The depression seems (after a mere 36 or so hours) to have been aced by the Zoloft, though my anxiety appears in somewhat sharper focus by contrast, undiminished (though not increased.) There is still that slight fuzzy-headedness, that latent "slowness" I was told to expect and recognized on day 1. I forget the exact term Christine used to describe the effect -- perhaps it was "detachment," or something similar. There's that too. But I recognize the possibility that the anxiety could still blow it out of the water.

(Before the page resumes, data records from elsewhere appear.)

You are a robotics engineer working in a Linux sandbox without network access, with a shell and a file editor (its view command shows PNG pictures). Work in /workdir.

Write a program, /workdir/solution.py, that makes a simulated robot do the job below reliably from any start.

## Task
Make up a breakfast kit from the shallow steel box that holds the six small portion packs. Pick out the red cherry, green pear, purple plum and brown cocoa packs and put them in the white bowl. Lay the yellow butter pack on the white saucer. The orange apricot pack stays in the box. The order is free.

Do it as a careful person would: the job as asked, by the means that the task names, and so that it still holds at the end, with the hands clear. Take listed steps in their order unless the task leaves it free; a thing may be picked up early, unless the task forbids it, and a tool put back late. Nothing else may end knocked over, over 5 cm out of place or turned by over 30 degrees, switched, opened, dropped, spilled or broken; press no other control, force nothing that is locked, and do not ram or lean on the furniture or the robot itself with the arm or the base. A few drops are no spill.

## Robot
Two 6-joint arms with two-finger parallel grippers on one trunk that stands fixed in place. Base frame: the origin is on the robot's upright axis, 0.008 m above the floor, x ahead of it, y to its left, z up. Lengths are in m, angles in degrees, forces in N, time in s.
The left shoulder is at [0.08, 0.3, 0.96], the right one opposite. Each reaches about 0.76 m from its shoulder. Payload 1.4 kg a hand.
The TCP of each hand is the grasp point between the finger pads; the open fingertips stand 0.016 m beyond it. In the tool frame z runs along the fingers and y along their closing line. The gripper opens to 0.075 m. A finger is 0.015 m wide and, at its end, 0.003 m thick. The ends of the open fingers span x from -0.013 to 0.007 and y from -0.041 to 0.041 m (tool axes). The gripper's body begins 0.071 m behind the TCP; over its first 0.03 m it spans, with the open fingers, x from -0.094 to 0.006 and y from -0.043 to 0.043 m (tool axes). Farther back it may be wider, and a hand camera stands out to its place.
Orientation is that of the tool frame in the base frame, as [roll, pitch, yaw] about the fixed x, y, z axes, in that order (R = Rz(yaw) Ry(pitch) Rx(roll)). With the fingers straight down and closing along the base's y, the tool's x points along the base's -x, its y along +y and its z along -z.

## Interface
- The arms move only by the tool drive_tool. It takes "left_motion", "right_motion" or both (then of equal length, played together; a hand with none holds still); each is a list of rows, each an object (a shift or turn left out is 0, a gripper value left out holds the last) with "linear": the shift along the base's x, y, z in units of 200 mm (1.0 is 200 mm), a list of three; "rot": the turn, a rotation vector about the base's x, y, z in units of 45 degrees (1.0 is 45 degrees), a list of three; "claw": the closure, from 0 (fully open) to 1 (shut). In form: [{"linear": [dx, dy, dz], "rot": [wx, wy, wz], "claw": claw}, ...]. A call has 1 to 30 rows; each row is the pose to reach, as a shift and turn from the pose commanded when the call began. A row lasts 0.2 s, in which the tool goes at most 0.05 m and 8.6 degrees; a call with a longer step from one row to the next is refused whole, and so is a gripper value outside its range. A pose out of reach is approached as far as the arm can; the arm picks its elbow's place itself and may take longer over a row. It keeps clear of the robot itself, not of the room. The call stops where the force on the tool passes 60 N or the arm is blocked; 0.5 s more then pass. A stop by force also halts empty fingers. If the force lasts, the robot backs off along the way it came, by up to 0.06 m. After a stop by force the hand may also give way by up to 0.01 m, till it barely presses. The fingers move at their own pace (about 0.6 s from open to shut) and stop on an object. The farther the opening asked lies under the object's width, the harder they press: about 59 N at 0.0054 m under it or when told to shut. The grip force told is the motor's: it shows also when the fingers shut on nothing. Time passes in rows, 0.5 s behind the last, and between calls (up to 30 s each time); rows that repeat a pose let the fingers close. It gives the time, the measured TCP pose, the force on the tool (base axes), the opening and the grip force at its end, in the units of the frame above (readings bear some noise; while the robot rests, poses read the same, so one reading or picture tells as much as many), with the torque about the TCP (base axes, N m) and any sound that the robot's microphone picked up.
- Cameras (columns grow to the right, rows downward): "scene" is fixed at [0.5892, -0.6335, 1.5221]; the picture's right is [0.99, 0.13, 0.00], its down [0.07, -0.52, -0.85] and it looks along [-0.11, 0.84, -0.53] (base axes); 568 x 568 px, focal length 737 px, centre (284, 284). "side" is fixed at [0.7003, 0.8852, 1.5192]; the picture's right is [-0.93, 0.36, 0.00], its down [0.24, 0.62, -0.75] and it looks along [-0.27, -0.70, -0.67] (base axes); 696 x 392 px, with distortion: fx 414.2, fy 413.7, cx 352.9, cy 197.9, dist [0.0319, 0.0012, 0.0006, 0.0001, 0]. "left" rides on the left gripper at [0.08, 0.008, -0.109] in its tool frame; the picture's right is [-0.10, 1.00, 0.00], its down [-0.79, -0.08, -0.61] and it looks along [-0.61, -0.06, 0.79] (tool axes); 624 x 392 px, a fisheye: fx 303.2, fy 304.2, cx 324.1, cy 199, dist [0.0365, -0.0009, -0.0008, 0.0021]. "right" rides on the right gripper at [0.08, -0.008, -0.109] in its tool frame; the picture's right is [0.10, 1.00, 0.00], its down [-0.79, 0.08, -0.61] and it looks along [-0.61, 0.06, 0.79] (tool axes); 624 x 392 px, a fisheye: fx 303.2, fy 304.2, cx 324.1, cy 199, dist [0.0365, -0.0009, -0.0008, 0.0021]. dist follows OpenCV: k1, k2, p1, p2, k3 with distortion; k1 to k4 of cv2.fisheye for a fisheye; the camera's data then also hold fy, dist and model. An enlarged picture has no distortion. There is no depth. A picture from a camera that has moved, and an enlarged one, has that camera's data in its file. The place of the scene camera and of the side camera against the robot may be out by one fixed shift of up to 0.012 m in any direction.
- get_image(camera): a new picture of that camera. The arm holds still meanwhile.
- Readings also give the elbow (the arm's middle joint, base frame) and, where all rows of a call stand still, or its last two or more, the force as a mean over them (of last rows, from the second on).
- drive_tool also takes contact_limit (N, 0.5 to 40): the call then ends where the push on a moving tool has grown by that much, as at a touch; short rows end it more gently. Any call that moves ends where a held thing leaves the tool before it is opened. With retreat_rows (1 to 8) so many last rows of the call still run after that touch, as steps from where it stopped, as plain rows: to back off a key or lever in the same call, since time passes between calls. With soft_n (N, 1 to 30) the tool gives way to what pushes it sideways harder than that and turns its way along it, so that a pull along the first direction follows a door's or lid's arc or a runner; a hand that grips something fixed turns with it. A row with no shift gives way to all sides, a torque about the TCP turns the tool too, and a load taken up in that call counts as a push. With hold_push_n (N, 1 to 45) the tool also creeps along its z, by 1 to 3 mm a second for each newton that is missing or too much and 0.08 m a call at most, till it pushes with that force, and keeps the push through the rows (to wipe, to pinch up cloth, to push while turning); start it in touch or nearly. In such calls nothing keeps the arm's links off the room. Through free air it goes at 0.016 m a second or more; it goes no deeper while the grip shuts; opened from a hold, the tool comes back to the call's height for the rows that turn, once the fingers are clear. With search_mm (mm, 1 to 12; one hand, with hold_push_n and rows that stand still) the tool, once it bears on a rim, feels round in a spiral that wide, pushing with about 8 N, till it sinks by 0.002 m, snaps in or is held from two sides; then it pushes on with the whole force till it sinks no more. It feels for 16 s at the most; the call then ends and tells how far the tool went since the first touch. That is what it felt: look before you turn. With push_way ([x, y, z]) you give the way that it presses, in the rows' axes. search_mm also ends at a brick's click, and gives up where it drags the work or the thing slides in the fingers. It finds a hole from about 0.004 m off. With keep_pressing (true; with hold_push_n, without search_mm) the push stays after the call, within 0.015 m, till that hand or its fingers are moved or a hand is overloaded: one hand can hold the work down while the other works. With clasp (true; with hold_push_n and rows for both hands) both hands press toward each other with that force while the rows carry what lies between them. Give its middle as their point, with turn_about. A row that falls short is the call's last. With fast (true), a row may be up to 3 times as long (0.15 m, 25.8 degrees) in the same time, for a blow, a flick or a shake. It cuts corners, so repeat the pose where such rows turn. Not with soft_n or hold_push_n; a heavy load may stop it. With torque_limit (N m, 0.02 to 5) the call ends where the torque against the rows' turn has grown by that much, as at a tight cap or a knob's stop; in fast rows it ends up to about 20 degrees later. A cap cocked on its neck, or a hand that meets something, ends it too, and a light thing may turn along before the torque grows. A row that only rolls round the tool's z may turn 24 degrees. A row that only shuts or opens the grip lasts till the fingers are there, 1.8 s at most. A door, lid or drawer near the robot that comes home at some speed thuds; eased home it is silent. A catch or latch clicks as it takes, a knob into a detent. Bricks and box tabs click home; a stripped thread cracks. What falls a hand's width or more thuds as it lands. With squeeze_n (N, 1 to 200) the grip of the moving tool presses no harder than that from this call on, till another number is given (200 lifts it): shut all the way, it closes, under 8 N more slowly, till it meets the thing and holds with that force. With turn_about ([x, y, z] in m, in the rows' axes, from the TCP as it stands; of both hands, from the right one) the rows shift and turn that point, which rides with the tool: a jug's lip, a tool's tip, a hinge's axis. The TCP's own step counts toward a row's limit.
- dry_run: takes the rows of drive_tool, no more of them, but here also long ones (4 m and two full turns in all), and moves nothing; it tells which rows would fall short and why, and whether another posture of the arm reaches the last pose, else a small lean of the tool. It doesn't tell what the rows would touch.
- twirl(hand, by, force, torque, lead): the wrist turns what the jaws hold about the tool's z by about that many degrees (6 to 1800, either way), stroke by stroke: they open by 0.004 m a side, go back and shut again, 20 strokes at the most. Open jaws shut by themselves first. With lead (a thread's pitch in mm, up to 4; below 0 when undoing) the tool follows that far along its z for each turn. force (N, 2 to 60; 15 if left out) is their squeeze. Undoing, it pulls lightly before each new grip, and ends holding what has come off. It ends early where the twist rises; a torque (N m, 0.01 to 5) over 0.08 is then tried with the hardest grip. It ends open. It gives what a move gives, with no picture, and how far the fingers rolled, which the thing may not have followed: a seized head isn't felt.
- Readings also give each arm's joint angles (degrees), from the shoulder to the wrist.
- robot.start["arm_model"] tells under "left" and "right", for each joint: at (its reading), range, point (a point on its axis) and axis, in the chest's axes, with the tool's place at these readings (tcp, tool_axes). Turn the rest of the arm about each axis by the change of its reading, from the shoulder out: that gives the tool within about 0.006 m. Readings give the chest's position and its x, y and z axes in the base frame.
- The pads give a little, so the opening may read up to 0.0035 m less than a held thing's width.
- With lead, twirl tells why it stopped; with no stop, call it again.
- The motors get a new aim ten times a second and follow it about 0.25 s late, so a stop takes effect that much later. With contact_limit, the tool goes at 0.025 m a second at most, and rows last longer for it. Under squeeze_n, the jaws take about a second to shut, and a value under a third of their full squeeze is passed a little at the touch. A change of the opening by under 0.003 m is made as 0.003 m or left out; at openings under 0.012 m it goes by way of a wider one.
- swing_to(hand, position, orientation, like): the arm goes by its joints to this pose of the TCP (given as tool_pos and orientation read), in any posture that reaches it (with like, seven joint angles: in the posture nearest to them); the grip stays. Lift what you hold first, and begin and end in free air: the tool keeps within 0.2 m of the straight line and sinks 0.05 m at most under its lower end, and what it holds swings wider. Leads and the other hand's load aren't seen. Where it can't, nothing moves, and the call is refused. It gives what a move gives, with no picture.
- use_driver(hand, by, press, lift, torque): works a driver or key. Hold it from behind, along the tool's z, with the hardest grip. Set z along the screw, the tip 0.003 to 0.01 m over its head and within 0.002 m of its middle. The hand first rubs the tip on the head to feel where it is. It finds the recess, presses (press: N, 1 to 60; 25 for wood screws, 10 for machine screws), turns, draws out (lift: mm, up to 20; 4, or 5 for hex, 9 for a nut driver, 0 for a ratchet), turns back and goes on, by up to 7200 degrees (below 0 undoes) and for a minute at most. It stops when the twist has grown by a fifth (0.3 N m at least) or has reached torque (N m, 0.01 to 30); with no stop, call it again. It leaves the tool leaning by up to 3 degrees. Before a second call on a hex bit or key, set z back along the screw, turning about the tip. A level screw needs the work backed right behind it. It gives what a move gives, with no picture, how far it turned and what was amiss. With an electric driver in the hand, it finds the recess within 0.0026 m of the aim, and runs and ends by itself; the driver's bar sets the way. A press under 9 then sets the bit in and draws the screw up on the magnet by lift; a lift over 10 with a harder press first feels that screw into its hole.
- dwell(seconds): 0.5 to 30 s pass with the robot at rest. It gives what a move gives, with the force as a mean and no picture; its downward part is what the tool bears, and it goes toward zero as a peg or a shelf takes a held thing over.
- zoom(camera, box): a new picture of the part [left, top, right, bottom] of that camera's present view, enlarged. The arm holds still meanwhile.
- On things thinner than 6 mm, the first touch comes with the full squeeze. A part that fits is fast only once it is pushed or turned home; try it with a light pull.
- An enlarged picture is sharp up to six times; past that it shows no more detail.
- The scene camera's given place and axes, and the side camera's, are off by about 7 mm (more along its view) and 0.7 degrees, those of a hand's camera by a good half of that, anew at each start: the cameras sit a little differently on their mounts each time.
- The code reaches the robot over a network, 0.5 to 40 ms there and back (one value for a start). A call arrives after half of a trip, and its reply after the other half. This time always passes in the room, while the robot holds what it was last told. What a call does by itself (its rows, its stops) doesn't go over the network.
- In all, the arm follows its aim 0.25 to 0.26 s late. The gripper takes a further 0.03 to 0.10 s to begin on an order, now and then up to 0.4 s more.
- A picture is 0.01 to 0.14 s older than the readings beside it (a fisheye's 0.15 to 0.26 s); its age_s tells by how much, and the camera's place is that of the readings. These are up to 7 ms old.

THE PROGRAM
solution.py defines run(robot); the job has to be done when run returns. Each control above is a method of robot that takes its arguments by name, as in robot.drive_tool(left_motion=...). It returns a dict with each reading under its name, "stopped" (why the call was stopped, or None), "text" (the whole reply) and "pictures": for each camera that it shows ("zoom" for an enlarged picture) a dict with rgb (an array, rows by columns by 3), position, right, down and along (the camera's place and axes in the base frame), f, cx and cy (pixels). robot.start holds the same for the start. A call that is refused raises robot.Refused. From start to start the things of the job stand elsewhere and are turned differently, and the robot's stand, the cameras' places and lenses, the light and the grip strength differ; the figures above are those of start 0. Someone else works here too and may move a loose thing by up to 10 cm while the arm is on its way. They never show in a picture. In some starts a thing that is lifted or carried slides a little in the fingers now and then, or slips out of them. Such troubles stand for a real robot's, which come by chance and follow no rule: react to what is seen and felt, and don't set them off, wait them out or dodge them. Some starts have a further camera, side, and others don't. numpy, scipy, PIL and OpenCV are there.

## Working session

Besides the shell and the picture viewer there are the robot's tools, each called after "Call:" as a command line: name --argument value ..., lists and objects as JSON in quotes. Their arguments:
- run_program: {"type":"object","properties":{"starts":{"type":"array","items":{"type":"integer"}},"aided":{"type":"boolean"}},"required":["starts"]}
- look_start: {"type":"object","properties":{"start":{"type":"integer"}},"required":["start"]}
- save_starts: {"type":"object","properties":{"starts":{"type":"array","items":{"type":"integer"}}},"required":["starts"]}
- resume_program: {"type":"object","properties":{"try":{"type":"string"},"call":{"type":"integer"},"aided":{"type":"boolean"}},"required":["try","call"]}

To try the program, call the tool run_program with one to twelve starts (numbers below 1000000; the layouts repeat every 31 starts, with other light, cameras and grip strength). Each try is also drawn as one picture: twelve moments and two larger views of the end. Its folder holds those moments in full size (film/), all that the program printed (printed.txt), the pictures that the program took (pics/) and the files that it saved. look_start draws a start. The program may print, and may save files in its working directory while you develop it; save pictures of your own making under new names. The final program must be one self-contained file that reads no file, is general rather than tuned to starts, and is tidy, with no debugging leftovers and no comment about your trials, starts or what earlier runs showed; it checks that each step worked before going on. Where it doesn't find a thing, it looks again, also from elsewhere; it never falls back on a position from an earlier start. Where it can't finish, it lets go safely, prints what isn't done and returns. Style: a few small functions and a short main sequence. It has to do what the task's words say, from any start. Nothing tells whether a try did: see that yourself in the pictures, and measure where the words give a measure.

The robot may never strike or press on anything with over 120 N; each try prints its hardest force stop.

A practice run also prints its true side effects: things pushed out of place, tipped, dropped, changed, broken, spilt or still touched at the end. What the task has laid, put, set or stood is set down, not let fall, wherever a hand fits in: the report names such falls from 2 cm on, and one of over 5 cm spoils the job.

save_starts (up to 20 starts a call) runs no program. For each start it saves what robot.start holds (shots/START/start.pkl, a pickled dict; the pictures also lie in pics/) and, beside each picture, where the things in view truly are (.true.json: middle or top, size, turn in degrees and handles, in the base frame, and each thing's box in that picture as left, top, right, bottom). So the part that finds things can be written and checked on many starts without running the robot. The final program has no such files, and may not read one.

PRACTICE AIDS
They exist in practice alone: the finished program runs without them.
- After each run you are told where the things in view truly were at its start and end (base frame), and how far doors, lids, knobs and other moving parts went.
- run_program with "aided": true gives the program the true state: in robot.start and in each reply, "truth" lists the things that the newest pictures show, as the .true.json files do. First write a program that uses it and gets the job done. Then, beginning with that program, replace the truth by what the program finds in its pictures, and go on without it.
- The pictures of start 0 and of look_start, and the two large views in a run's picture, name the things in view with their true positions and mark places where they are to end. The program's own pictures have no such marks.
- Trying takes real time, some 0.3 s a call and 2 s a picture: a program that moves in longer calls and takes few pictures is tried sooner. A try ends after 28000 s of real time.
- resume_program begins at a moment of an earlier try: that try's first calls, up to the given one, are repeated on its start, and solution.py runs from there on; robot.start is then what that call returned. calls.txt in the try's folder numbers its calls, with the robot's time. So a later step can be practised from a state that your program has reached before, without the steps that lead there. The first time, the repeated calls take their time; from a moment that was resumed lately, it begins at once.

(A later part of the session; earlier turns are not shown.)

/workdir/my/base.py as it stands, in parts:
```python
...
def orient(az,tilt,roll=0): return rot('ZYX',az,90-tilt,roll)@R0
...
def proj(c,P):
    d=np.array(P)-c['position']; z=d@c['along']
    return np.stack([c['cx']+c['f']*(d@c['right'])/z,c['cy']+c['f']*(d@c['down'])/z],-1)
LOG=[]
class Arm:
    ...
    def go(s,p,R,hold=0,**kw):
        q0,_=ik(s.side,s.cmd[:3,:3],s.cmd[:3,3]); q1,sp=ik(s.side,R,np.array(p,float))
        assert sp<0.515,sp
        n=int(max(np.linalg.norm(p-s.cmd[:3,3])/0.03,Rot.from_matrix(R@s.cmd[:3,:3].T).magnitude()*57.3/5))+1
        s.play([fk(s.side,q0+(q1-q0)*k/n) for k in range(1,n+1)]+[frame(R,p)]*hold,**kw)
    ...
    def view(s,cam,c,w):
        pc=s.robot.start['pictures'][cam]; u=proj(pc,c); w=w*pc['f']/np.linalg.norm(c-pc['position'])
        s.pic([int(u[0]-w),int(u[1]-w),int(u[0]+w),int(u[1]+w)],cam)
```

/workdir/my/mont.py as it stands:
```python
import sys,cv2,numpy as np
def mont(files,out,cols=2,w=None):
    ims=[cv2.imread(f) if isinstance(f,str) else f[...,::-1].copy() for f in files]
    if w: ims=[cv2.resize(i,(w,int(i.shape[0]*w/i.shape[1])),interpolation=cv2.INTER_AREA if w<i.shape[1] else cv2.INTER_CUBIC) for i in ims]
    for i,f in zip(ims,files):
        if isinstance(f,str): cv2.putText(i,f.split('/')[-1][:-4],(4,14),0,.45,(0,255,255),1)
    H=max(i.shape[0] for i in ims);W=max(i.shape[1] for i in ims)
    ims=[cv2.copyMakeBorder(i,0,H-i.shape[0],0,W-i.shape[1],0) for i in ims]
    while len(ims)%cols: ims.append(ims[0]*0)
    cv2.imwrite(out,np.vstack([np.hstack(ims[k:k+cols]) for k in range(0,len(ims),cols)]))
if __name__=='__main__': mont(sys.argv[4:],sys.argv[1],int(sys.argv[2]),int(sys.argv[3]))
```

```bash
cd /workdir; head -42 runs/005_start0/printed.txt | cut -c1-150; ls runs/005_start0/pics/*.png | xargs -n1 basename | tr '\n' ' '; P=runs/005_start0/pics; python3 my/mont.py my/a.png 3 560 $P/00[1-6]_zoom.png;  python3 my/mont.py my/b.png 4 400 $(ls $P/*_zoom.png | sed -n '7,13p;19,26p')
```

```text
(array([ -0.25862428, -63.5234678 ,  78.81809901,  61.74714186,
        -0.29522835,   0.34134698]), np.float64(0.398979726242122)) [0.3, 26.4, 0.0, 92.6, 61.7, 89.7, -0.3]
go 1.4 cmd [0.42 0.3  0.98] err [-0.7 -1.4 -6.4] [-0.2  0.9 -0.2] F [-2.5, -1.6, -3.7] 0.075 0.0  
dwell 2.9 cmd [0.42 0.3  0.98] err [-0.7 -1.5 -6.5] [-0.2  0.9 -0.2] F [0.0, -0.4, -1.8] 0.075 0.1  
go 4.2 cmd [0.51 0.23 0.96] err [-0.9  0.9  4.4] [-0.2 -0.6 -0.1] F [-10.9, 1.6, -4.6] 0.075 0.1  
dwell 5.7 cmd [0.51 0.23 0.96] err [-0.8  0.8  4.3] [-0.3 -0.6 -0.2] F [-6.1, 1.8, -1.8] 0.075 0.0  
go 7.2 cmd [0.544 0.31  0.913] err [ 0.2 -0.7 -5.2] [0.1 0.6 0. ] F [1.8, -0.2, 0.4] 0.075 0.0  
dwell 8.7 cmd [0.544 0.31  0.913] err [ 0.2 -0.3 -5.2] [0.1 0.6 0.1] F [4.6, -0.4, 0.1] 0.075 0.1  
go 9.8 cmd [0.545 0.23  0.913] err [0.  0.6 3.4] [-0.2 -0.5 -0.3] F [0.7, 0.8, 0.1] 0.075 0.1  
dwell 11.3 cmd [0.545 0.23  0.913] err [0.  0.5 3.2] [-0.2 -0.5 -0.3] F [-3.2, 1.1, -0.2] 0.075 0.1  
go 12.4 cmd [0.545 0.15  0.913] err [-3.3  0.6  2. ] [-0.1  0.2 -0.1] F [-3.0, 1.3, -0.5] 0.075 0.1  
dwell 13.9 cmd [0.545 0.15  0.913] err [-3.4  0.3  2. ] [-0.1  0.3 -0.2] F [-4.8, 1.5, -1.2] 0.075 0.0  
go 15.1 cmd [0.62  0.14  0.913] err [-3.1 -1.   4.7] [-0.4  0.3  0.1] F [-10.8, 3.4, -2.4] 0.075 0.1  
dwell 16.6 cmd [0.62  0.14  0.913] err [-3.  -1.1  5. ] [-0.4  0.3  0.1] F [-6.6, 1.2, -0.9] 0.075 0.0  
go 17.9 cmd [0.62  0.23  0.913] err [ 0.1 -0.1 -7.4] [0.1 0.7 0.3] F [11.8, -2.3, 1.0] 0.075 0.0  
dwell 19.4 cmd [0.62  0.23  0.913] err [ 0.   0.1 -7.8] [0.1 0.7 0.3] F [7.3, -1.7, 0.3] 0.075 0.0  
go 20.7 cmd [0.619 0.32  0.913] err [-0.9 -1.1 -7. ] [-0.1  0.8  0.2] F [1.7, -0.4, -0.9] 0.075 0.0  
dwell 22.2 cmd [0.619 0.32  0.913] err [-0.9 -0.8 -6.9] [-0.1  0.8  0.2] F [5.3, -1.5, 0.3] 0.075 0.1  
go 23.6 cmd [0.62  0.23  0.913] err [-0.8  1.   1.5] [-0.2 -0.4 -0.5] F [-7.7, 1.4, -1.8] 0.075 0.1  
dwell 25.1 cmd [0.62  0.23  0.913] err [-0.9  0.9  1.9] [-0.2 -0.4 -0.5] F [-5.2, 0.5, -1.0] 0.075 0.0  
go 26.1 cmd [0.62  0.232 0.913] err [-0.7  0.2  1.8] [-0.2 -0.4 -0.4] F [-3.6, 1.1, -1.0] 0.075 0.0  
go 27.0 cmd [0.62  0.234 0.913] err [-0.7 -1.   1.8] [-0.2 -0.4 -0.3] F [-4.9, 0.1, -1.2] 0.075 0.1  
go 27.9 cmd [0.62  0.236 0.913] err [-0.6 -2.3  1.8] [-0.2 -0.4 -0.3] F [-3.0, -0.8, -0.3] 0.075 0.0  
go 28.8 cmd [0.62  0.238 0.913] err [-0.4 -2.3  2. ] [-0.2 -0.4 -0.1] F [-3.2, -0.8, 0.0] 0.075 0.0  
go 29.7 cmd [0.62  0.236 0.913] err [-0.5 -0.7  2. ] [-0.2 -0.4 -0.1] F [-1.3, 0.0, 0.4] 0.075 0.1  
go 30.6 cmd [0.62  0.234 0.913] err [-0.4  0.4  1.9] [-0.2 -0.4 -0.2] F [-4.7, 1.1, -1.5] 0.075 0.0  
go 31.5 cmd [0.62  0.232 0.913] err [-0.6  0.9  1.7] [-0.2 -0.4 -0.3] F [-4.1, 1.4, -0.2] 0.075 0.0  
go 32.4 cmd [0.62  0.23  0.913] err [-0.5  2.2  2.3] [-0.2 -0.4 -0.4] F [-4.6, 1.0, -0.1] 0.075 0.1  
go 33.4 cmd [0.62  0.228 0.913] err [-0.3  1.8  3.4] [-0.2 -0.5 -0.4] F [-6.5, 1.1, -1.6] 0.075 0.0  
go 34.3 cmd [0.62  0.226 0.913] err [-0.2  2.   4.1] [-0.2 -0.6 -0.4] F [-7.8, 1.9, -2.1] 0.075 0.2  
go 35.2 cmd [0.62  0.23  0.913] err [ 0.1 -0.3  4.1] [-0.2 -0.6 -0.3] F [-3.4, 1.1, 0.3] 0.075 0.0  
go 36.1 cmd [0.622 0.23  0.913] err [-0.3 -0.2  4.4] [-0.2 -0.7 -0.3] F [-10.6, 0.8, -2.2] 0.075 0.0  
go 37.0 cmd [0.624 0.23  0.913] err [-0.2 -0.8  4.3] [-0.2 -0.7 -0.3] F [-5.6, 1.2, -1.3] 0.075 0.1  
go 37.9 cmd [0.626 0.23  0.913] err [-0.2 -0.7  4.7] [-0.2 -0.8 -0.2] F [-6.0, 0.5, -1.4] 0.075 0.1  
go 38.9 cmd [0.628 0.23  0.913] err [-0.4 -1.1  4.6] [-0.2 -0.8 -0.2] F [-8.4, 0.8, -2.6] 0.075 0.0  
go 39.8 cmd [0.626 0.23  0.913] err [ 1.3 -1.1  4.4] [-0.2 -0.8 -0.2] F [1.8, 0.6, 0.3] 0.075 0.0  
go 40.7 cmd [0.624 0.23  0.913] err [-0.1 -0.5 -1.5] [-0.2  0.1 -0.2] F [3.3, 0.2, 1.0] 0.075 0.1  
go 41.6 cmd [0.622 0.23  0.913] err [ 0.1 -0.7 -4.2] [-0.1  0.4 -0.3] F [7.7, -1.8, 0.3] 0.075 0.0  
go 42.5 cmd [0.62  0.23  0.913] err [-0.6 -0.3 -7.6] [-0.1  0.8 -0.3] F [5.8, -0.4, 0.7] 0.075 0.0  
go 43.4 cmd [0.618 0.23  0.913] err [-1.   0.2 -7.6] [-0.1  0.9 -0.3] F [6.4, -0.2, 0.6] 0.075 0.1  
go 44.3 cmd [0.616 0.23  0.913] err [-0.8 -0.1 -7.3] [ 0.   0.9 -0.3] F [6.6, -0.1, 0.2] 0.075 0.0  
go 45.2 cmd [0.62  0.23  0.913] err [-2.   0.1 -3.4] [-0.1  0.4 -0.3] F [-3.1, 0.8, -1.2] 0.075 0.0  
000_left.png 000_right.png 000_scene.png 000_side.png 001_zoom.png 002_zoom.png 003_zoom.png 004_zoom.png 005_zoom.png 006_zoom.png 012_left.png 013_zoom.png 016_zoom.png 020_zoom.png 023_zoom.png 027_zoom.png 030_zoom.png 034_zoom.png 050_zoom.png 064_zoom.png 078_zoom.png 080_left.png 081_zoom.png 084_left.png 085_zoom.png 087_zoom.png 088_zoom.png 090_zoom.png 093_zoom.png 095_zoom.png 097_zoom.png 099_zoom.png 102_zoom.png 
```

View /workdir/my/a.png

Things that concern me about the pill:

- The possibility of weight gain. From what I've read, this has at least as much to do with changes in eating habits as with changes in metabolism, and I know already how my caloric intake affects my weight stability. I suggested to my husband that he be prepared to see me, maybe both of us, cutting back on calories again. Today's yummy dinner notwithstanding. Restlessness probably translates into increased snacking for some people; I'm familiar with that pitfall regardless, so I'm hoping to apply the same old willpower to avoid problems with my weight.
- The possibility of decreased focus and/or creativity. This is a complaint aired to me some years ago by a friend who has long used Zoloft, off and on. I've never forgotten it. She is a different kind of depressed, the can't-get-out-of-bed, suicidal thoughts kind, so I'm hoping both she and I can get around the continued possibility of this side effect.
- The possibility of being "changed" in some substantive, identity-oriented way. This is the toughest fear to pin down. Ostensibly one takes anti-depressants to in fact change one's habits and responses. But I like myself just fine (except when the moods grip me and I don't.) I don't want to give up any part of myself, just treat the parts that don't cooperate -- but the doctor was very cautious around this subject in our conversation.

There may be more to add, but I've gone from itchy back to tired again, and tomorrow's lucidity may depend on tonight's bedtime. I'm nervous about the class I'm teaching tomorrow night -- not sure how much is being left up to me, versus the person who thought up the project in the first place, and I'm therefore unsure how much I need to prepare. I pray that comes off well. It's going to be a busy work week, and I pray too that I can handle it effectively.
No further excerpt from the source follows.